If these one-off items are not there, the consolidated EBITDA, which is INR 1,752 crores could have been INR 3,232 crores, which would have covered full interest and depreciation. With this exceptional item and one-off items plus negative contribution from domestic and overseas subsidiaries and fall in the margins in the stand-alone operations, the profit after tax was a negative INR 915 crores in this quarter.
The debt as on 30th June was INR 65,719 crores, which is lower by INR 1,502 crores. But the foreign currency translation has increased the debt for the first half of the financial year by INR 2,584 crores. That means the foreign currency translation loss is not there, debt could have been lower by INR 4,000 crores, whereas this INR 2,500 crores translation loss increased the debt to that extent.
So that is why the debt as on 30th September was INR 65,719 crores. The acceptances on the revenue account is INR 2,484 and the capital account of $31 million. The debt to equity is 1.04; debt-to-EBITDA is 2.7. We have spent CapEx of INR 6,694 crores. We have commissioned [ Tin 2 ], we have commissioned our [ CAL 2 ] in our downstream unit. We have also commissioned battery A of our co-coal plants. So whatever coal we are buying in the Q2, a significant captive coke is available now. There is no need for us to buy the coke.
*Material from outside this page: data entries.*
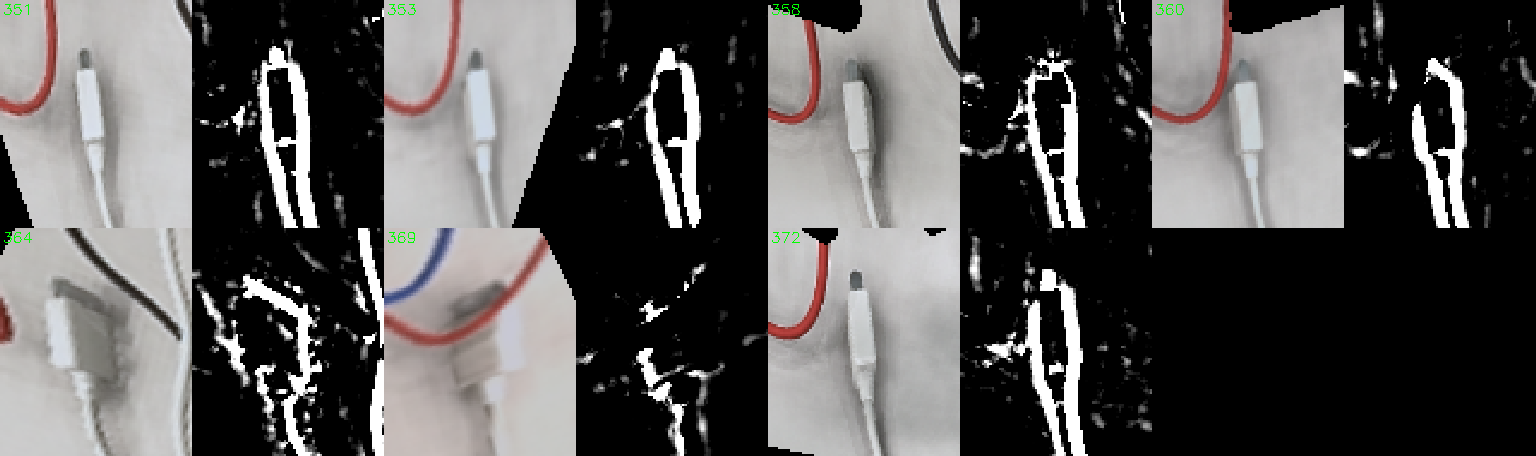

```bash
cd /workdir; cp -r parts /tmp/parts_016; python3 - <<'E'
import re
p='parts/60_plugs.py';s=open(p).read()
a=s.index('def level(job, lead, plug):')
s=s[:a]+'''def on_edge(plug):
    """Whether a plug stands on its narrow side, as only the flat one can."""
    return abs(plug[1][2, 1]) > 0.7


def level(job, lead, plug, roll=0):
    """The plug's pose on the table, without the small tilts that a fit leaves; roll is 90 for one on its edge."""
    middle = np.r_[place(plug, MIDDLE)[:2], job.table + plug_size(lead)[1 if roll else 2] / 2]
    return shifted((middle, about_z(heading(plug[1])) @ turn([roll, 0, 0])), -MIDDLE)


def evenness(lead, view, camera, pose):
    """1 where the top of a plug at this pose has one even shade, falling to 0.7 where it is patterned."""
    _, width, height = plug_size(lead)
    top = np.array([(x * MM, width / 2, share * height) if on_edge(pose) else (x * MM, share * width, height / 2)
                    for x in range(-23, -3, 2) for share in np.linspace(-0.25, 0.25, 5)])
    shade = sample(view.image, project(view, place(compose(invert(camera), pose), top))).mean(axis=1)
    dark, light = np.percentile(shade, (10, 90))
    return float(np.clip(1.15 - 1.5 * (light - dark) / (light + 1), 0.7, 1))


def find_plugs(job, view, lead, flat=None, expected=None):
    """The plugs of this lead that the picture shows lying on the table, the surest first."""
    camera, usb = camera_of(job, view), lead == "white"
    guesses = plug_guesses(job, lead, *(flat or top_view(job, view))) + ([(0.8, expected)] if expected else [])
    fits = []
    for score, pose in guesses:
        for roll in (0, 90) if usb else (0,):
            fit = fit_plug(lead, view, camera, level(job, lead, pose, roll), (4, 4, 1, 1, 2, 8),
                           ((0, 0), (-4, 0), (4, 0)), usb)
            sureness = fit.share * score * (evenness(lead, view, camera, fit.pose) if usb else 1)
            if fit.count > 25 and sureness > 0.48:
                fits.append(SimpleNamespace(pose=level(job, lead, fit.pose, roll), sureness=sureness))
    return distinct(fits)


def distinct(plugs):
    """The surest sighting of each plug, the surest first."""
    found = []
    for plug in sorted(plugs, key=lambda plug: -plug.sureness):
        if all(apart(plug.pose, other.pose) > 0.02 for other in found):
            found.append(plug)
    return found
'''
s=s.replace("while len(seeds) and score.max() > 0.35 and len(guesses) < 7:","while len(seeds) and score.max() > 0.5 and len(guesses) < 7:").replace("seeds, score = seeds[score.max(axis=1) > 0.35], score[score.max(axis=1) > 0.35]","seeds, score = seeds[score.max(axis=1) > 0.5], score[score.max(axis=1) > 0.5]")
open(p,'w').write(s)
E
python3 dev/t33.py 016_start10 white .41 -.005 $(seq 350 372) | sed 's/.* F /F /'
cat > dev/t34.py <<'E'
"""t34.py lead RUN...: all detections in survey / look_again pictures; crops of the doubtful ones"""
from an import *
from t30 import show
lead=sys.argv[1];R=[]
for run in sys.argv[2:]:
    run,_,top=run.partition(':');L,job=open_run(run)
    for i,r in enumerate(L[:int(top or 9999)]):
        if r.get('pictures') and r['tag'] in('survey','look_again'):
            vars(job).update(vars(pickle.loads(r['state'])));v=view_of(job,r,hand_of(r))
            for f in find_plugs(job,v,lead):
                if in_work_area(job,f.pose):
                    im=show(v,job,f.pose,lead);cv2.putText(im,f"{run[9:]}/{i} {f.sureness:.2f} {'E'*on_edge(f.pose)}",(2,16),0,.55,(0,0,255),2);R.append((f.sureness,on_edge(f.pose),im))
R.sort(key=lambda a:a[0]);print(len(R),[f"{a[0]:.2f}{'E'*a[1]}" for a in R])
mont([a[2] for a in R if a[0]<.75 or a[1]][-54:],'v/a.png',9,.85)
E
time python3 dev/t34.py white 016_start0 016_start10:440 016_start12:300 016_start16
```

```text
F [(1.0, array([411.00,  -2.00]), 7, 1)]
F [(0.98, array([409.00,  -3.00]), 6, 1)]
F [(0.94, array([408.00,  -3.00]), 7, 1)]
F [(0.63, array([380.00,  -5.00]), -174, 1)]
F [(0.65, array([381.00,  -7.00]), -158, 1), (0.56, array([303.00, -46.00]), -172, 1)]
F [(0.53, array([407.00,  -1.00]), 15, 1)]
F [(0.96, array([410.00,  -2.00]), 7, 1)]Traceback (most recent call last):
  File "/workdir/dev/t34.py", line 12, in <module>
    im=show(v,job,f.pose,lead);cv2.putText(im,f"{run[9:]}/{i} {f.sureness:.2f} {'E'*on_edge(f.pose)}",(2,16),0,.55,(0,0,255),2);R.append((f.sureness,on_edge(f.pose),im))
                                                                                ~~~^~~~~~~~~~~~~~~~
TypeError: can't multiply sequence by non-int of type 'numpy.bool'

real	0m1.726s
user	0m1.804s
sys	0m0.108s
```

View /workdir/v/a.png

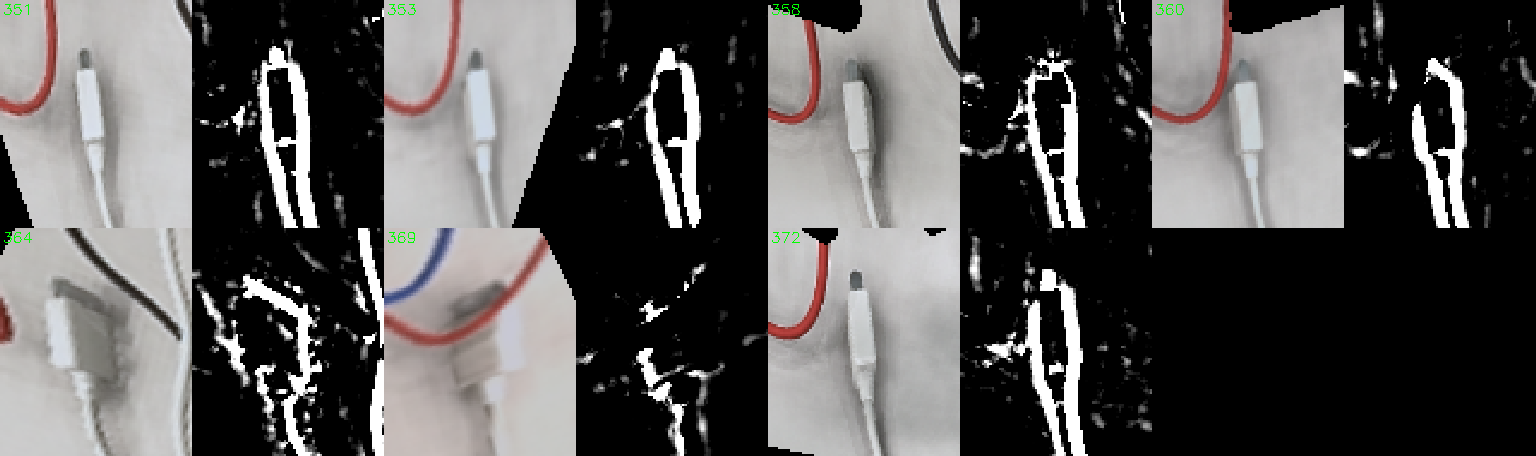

Similarly, we have commissioned the power plant at Golgi. So our power cost also will come down in the Q3. So these are the units which we have commissioned in the Q2. So the projects under implementation the 5 million tonnes at Vijayanagar is going on as per schedule. We will complete by 31st March 2024. Similarly, downstream color-coating line at Rajkot and also Jammu & Kashmir is going on. They're all in schedule.
We are looking at as far as the Q3 is concerned more positively because we have given the guidance of 25 million tonne production and we also said 24 million tonnes of sales. So whatever production we have received 11.19 million tonnes of total crude steel production in the first half of the financial year, we will be able to achieve the balance in the second half.
So we will be close to our guidance of 25 million tonnes. Similarly, sales, we have given the guidance of 24 million tonnes. We have done 10.12 million tonnes in the first half. So we will do the balance in the second half and we will complete -- we will review our guidance for the full year.
So with that, I will stop here and any questions are here today. Thank you.
[Operator Instructions] The first question is from the line of [ Amit Dixit ] from ICICI Securities.
I have a couple of questions. The first one is essentially on coking coal costs. So while you mentioned that coking coal cost in consumption terms has gone down by just $40 in this quarter, how much do you expect it to come off in Q3 FY '23? That is the first question.
The second one is on the realization drop. So while Q-o-Q realization drop was expectedly seen. However, going ahead, there could be certain contracts that could be renegotiated downwards. So do you expect a further slip in blended realization going ahead despite spot prices remaining broadly stable Q-o-Q? These are the 2 questions, sir.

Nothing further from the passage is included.